Grundsätzlich sei die Wiederöffnung des Handels „natürlich positiv zu bewerten“, betont Doris Lewitzky, Geschäftsführerin des Handelsverbands Niederrhein. Allerdings würden den Händlern „sehr kurzfristig immer neue Prüfobliegenheiten auferlegt“, die einer entsprechendem Information und Einweisung des Personals bedürfen. „Unabhängig davon, dass nicht bekannt ist, wie die Dokumente aussehen, um deren Zulässigkeit bewerten zu können, sind von den Mitarbeitern am Eingang umfangreiche Erhebungen zu den zeitlichen Abläufen der Impfungen und Pcr-testungen vorzunehmen.“Sie bezweifelt, „dass dies in der Praxis in jedem Einzelfall abzuleisten ist, zumal personeller Aufwand und Kosten komplett vom Handel zu tragen sind.“
Durch die Testpflicht sei die Kundenfrequenz in in vielen Betrieben ohnehin niedrig und würde „einen wirtschaftlichen Geschäftsbetrieb nicht ermöglichen,“sagt Doris Lewitzky. „Der Handel ist daher skeptisch, dass die Öffnung für die Gruppe der Geimpften und Genesenen hier eine wesentliche Verbesserung erwarten lässt.“Schon als nur die Testpflicht galt, hatten einige Geschäfte in Dinslaken gar nicht erst geöffnet.

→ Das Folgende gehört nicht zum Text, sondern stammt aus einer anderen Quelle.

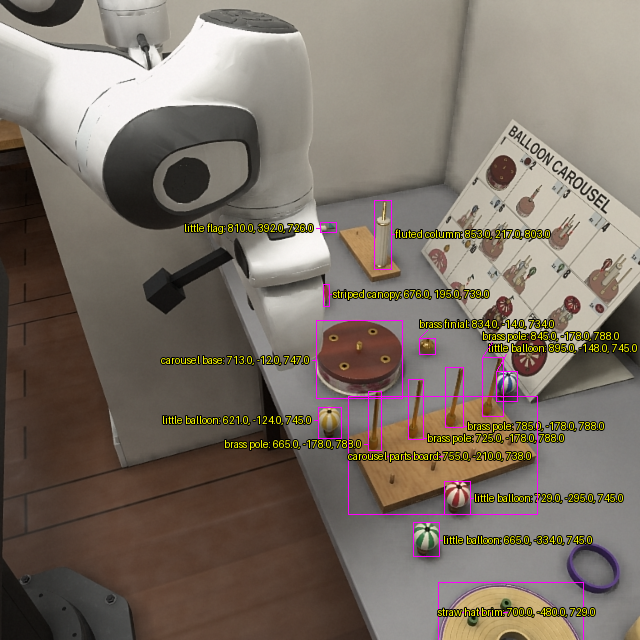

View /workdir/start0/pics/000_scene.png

Jürgen Lange-flemming, Vorsitzender der Werbegemeinschaft Dinslaken, wünscht sich daher die Abschaffung der Terminvergabe. Diese sei für die Kunden ein Hindernis, einkaufen zu gehen und benachteilige die Geschäfte in der Innenstadt gegenüber Supermärkten. „Alle Geschäfte haben ein Hygienekonzept“, sagt er. Er fordert, den Zugang über einen Pass oder Qr-code auf unkomplizierte Weise zu ermöglichen.
Ohnehin ist die Online-terminvergabe teils Makulatur – in vielen Geschäften kann man spontan an der Tür einen „Termin“vereinbaren. Das sei kein Geheimnis.
Und daher fürchtet auch Händlerin Ina Magedanz, dass es nun auch angesichts der aufwendigen Kontrollen „viele Einzelhandelsstandpunkte geben wird, die in ihrer finanziellen Not einfach pauschal durchwinken werden“.